Art. 26.5 EU AI Act: Post-Market Monitoring for Deployers
Updated: June 2026 — full revision to Validai quality standard
Introduction: Monitoring as Continuous Compliance
Art. 26.5 extends the deployer's compliance obligation beyond the point of initial deployment. The regulation requires that deployers "monitor the operation of the high-risk AI system on the basis of the instructions for use and, where relevant, inform providers of any serious incidents or malfunctioning." This creates a continuing obligation that persists throughout the operational life of the AI system.
The rationale is compelling: AI system performance can degrade over time as the real-world data environment changes (data drift), as usage patterns shift, or as the system encounters edge cases not represented in training data. A system that was compliant at deployment may become non-compliant through performance degradation.
Components of a Compliant Monitoring Programme
1. Performance Baseline
Before monitoring can be meaningful, you need a performance baseline. At deployment, document: the expected accuracy and error rates from the provider's technical documentation, the demographic distribution of the affected population, and the distribution of input data characteristics. This baseline is what you monitor against.
2. Ongoing Metrics
Define KPIs that give early warning of performance degradation. Depending on the AI system type, relevant metrics include:
- Overall accuracy rate versus baseline
- False positive and false negative rates (particularly important for high-stakes decisions)
- Demographic parity metrics — are error rates consistent across protected groups?

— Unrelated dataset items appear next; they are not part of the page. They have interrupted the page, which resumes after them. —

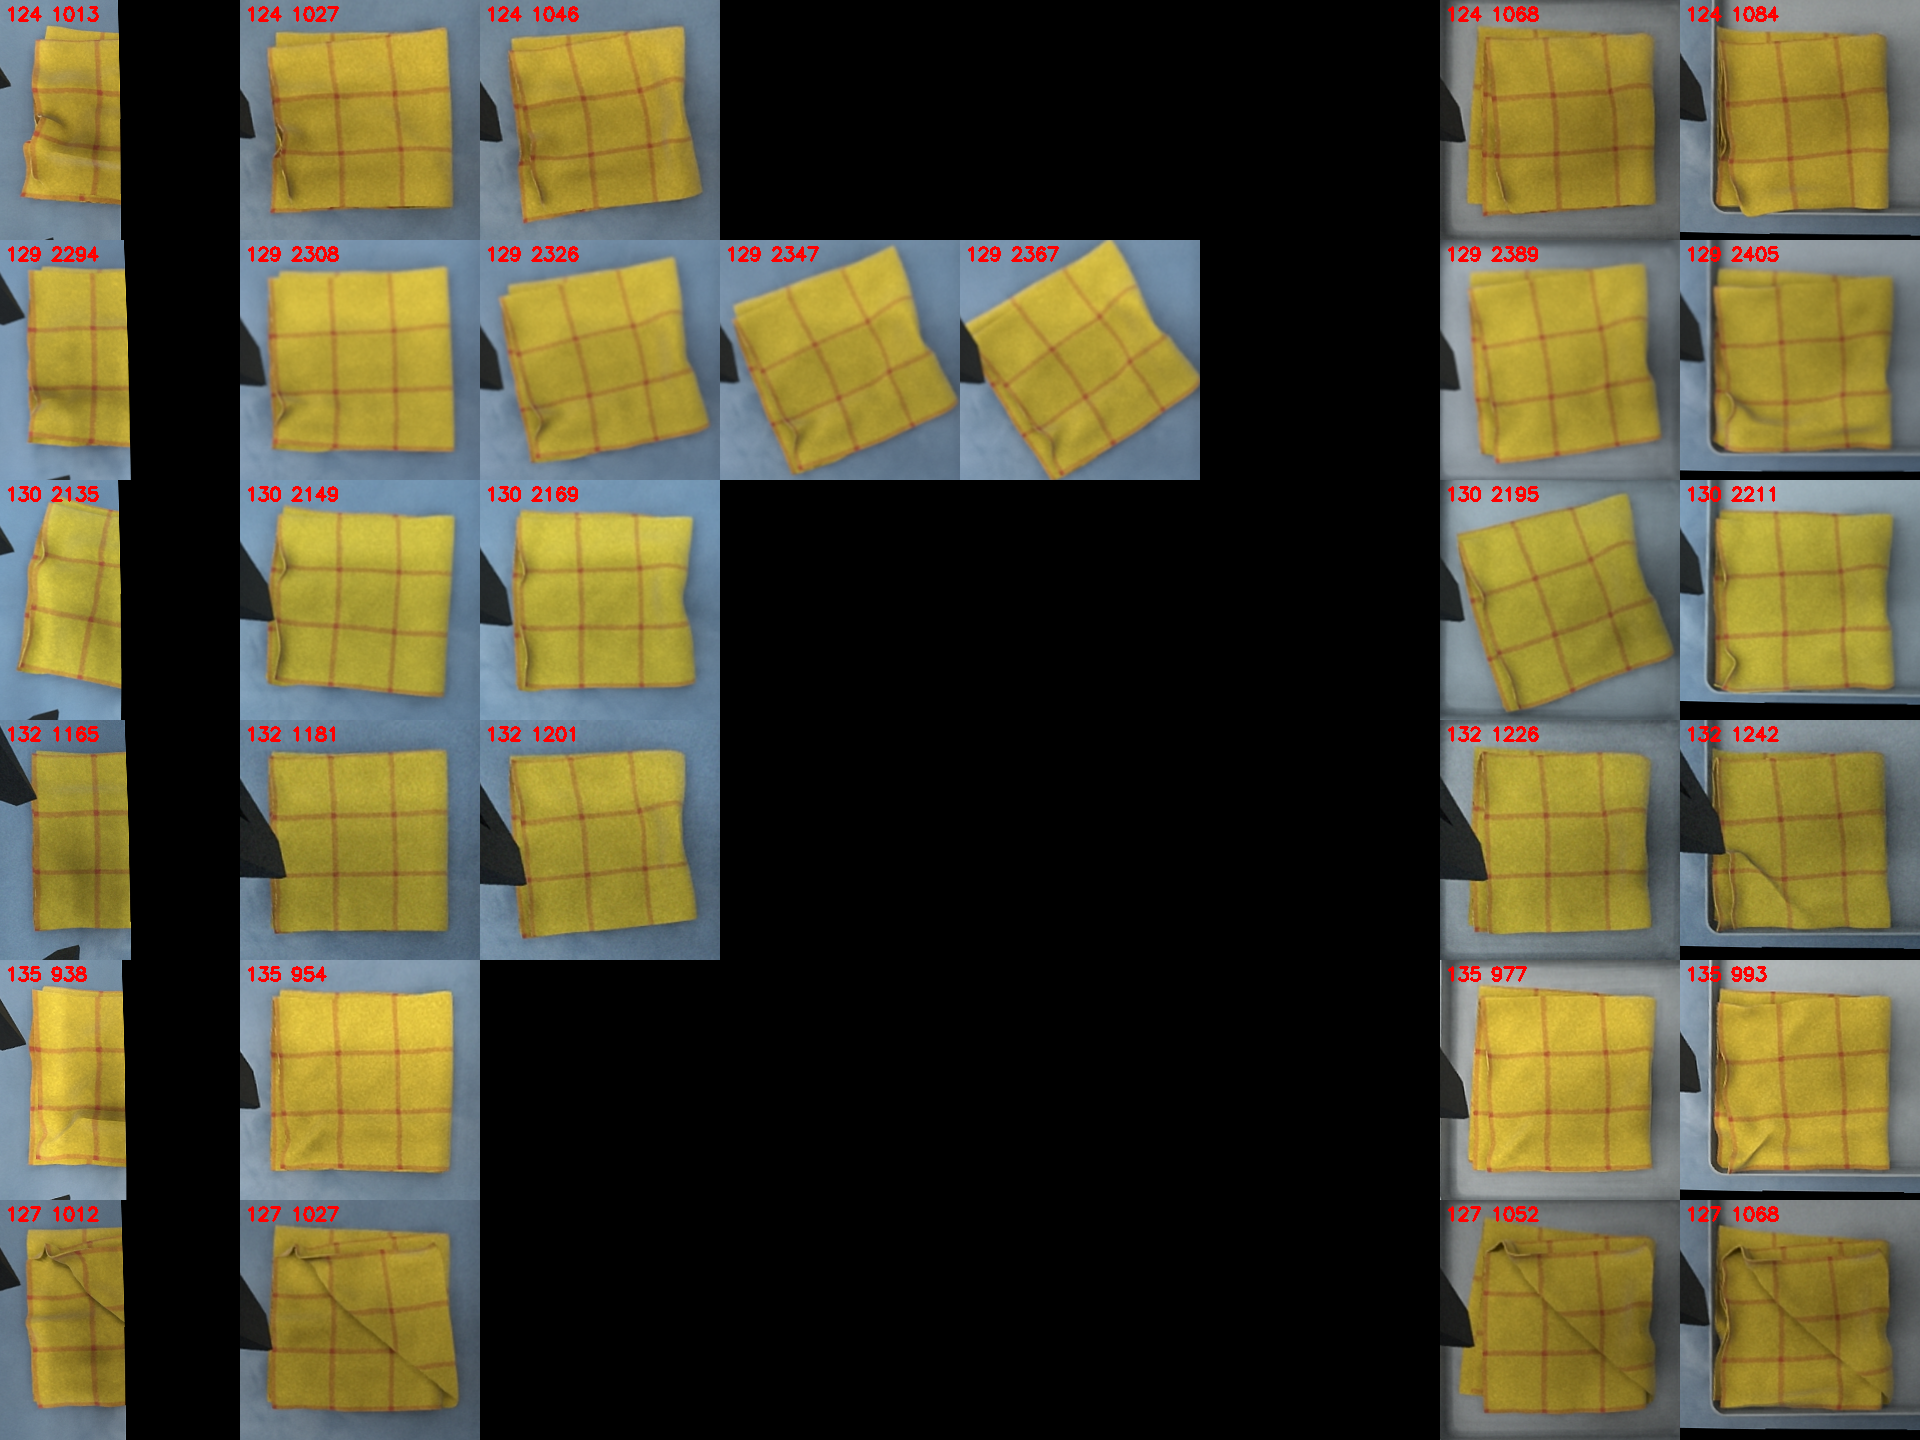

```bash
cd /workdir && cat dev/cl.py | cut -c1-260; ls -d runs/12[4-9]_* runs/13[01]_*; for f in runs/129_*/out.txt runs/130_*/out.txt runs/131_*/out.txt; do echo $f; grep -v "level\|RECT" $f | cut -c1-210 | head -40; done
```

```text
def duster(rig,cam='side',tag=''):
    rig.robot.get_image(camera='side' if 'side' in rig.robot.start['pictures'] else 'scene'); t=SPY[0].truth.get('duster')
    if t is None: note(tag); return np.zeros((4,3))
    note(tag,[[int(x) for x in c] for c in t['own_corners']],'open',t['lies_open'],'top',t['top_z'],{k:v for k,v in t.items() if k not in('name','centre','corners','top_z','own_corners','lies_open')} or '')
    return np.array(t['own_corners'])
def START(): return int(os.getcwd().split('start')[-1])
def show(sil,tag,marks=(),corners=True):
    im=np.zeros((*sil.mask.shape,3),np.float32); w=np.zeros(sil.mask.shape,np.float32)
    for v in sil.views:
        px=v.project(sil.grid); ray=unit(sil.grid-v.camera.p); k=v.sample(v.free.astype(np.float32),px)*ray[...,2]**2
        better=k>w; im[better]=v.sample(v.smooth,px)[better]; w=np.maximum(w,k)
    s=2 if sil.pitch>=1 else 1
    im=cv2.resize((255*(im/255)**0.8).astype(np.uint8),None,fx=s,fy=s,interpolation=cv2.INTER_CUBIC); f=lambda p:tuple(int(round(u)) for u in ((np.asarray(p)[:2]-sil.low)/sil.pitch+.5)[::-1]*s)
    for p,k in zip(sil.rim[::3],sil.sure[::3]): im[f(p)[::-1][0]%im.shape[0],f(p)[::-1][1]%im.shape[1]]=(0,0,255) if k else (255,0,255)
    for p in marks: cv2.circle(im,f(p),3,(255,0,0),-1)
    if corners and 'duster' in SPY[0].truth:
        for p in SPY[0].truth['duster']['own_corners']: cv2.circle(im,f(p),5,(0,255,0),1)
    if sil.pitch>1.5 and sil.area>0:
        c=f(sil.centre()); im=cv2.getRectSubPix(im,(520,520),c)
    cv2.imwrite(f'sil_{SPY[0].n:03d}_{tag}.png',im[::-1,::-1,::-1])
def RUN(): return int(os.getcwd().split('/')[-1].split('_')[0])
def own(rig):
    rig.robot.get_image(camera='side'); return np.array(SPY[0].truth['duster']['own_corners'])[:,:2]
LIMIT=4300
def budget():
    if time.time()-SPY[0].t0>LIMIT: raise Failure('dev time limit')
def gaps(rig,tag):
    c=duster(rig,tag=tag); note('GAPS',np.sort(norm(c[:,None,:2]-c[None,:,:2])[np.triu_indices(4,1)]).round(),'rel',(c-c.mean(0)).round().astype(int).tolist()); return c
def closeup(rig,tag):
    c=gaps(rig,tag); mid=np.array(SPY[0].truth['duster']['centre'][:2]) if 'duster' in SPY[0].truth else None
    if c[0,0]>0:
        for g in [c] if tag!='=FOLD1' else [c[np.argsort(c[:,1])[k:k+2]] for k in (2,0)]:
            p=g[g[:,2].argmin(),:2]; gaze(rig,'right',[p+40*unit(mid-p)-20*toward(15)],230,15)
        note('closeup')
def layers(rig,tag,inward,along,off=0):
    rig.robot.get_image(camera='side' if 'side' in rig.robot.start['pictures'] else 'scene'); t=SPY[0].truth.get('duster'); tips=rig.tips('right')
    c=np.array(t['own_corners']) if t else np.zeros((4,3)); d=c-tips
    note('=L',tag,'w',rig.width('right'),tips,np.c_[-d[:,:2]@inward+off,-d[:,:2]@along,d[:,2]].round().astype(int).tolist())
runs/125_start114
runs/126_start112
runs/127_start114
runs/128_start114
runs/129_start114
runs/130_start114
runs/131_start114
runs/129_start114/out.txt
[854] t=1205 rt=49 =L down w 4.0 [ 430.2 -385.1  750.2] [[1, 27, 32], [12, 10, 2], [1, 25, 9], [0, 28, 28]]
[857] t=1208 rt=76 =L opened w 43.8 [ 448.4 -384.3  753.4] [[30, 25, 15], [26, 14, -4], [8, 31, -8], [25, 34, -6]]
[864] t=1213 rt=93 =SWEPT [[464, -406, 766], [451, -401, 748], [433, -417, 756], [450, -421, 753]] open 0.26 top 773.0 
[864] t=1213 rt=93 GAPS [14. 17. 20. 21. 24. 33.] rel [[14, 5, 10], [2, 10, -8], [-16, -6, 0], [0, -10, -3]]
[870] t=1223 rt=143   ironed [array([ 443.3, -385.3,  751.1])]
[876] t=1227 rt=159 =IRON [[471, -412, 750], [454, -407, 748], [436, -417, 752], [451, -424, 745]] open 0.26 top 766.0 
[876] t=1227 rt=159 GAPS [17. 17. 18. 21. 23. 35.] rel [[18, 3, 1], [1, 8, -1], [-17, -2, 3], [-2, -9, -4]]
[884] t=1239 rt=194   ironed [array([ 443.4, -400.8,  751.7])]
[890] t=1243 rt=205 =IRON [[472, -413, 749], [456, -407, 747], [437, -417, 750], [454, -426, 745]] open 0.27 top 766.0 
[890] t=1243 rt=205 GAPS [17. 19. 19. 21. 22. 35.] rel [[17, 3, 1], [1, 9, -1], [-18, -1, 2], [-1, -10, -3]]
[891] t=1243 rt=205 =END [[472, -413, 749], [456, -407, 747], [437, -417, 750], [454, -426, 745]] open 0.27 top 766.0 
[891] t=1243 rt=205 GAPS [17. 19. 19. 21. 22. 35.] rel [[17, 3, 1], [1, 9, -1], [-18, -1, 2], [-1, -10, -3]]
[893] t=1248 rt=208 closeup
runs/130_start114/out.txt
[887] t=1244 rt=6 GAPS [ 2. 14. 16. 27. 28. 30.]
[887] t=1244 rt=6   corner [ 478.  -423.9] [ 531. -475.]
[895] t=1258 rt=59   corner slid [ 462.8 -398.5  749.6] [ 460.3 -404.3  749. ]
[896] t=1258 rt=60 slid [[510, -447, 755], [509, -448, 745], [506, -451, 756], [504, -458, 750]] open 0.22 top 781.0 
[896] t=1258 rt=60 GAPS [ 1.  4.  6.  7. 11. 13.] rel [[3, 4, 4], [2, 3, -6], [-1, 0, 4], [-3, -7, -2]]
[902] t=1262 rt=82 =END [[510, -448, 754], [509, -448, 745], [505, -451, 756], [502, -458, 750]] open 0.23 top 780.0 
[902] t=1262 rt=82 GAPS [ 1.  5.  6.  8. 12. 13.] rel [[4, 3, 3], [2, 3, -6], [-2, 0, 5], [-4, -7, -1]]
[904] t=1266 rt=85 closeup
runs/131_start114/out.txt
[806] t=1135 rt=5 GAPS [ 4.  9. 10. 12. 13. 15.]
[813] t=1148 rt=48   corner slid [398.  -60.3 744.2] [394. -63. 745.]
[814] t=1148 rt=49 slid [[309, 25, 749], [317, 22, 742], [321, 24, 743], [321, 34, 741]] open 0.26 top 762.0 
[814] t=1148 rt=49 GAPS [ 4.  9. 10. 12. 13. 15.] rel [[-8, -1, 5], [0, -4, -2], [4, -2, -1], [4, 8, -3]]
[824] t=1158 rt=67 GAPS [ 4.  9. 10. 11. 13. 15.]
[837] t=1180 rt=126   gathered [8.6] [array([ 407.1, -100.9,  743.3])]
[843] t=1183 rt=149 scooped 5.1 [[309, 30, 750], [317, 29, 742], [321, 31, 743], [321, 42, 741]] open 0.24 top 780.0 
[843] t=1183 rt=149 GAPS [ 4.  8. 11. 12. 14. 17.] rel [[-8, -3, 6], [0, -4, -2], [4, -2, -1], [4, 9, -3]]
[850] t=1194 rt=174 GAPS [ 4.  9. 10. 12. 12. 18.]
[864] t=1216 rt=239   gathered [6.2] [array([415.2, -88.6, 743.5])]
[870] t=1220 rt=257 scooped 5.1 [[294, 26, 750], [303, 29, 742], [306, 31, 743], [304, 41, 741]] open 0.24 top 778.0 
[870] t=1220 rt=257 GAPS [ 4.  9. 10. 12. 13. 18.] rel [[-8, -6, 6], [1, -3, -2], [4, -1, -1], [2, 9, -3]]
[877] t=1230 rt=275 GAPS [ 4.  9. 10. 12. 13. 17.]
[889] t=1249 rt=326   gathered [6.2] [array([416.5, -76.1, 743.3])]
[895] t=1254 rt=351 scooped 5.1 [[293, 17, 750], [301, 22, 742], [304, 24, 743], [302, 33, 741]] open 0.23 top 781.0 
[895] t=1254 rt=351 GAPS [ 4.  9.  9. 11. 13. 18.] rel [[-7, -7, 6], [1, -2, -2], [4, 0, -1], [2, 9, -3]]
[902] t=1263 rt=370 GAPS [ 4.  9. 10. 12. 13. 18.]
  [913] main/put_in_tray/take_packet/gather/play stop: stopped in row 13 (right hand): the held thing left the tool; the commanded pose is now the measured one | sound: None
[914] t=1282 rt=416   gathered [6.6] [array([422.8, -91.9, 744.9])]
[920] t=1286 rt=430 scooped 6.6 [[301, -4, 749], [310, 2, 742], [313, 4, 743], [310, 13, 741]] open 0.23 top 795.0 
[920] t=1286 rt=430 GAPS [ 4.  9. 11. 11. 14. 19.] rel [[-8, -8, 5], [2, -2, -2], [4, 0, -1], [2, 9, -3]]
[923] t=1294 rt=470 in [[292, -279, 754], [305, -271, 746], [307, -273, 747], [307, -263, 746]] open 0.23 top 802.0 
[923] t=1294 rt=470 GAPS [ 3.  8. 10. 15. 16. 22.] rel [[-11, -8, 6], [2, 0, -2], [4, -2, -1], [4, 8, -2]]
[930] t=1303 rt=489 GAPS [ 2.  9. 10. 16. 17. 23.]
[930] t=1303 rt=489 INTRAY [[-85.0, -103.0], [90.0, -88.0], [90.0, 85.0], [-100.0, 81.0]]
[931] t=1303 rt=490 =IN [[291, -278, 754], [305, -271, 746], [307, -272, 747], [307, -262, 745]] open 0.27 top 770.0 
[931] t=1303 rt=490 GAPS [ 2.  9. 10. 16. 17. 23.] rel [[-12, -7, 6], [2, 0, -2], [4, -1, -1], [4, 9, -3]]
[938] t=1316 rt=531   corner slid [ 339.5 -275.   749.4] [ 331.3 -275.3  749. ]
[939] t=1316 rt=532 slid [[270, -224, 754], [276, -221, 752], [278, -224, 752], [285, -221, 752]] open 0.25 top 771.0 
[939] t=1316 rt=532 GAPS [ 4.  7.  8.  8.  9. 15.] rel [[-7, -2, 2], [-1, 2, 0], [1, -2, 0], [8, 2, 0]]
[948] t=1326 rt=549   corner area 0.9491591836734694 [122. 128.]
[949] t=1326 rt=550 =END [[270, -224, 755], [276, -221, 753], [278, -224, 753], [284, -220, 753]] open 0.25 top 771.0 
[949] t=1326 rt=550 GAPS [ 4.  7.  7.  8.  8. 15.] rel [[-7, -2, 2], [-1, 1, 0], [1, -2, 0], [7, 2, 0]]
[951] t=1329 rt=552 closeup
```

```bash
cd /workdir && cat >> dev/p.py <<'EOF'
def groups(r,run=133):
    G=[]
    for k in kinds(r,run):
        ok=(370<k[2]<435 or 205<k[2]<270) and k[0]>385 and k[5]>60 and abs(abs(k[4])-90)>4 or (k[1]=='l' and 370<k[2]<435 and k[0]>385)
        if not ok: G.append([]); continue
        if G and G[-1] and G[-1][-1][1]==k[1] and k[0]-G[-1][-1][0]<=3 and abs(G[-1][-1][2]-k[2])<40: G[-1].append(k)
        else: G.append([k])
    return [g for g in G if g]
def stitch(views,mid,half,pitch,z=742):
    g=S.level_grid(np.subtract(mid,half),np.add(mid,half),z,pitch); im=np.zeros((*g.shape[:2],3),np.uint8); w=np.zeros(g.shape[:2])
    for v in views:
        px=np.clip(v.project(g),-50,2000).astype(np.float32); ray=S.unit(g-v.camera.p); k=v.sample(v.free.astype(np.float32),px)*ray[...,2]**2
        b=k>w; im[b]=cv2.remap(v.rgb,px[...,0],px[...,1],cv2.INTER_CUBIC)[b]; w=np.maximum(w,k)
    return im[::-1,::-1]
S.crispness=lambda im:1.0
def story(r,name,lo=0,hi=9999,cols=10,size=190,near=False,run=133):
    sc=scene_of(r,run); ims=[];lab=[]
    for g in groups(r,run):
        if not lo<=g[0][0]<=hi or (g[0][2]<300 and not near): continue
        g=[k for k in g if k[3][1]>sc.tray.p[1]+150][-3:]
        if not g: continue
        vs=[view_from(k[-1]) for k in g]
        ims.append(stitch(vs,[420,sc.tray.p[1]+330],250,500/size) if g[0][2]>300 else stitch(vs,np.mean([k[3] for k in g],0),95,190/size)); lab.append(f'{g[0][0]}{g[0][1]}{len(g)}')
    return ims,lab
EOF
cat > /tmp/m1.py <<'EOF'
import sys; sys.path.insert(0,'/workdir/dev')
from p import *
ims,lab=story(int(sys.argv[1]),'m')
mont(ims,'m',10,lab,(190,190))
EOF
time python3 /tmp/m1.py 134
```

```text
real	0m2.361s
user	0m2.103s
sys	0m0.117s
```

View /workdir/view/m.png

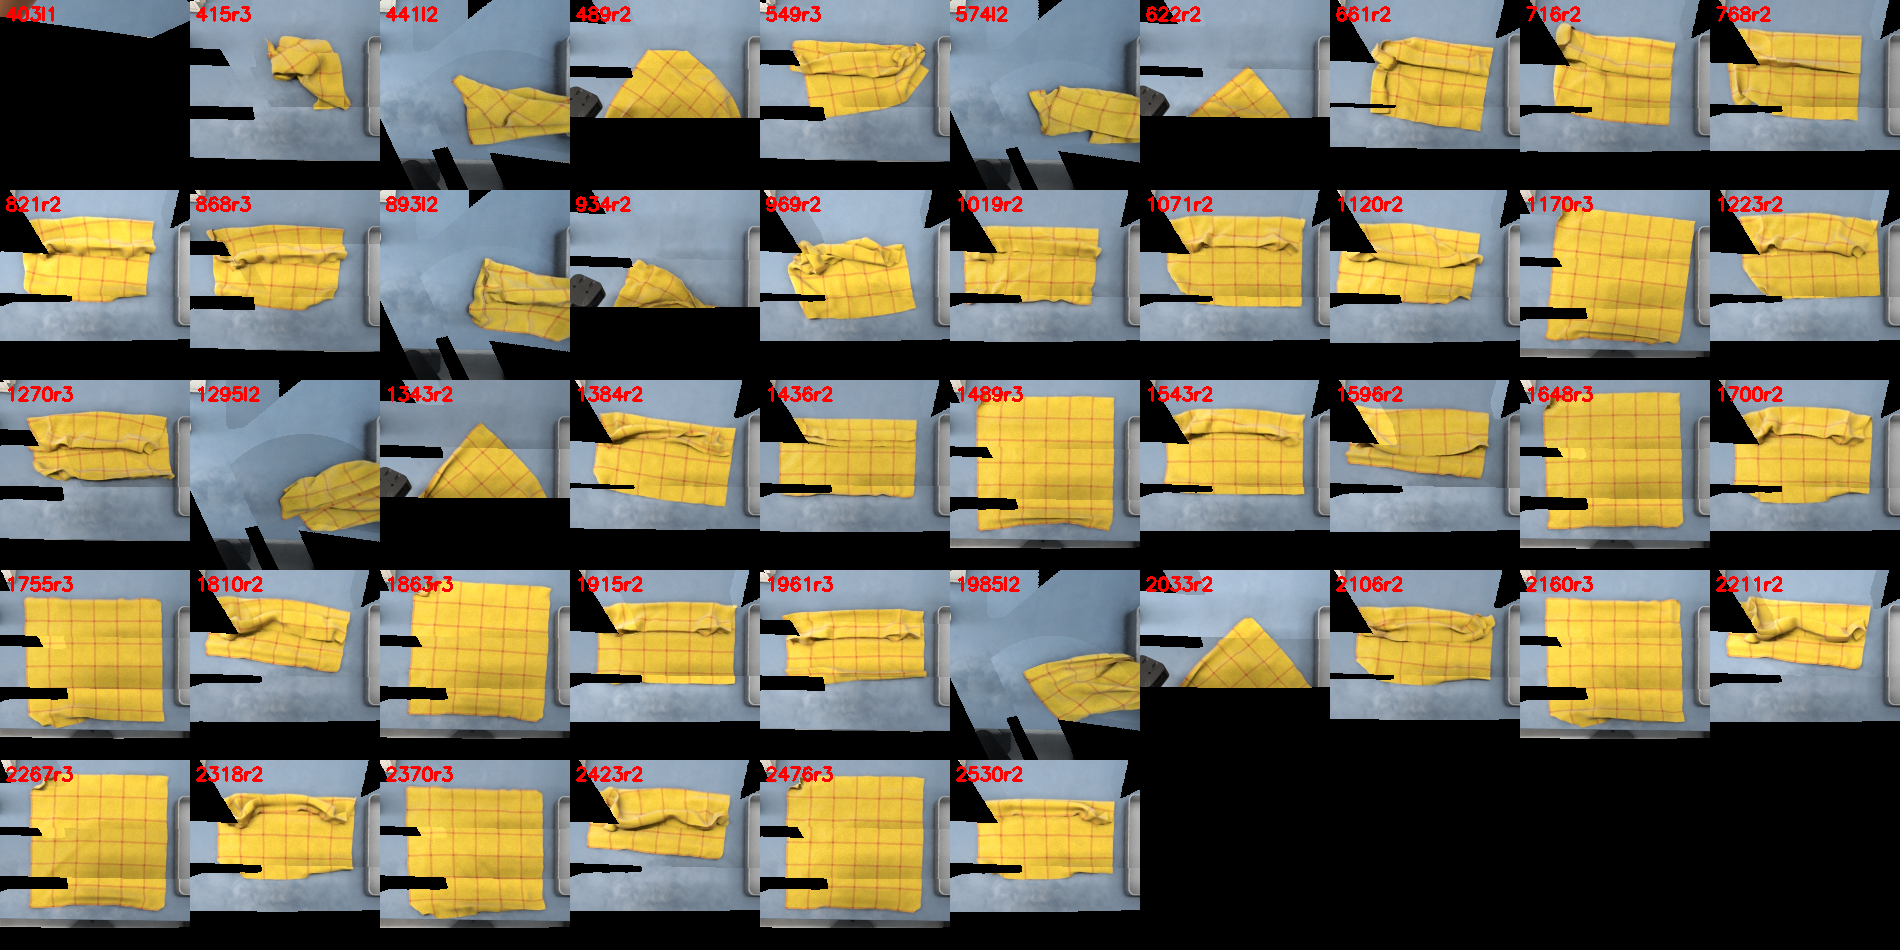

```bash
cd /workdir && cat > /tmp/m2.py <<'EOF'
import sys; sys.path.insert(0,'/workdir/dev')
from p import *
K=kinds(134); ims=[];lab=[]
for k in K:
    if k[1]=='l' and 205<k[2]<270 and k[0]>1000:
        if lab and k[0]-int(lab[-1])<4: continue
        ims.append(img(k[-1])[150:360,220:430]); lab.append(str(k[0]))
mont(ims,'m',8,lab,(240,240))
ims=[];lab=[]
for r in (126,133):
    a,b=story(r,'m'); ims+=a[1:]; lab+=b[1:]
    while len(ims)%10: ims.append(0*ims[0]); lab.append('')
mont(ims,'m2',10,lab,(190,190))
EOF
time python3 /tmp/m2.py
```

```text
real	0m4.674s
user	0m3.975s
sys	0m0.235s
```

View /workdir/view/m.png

- Override rate — how often do human overseers reverse AI outputs? A rising override rate signals a degrading model
- Input data distribution metrics — are inputs still within the range the model was validated on?
3. Monitoring Frequency
The monitoring frequency should be proportionate to the risk level and decision volume. For high-volume, high-stakes systems (e.g. credit scoring processing thousands of applications per day), real-time monitoring dashboards are appropriate. For lower-volume systems, monthly performance reviews may be sufficient.
4. Escalation Procedures
Define clear thresholds that trigger escalation. What percentage accuracy decline constitutes a "malfunction" requiring notification to the provider under Art. 26.5? What level of demographic disparity requires suspension pending investigation? Document these thresholds in advance.
Obligation to Notify the Provider
Art. 26.5 specifically requires deployers to inform providers of serious incidents and malfunctioning. This creates a feedback loop back through the supply chain. In practical terms, deployers should:
- Include incident notification requirements in supplier contracts with defined response time SLAs
- Establish a direct communication channel with the provider's technical team for performance issues
- Document all notifications with timestamps and provider responses
Compliance Checklist
- Is there a documented performance baseline for each high-risk AI system at the point of deployment?
- Are KPIs defined with specific monitoring thresholds?
- Is there a monitoring dashboard or regular review process for each high-risk AI system?
- Are escalation thresholds documented and known to the oversight function?
- Is there a documented notification procedure for reporting incidents to the provider?
- Are monitoring results recorded and retained per Art. 26.6?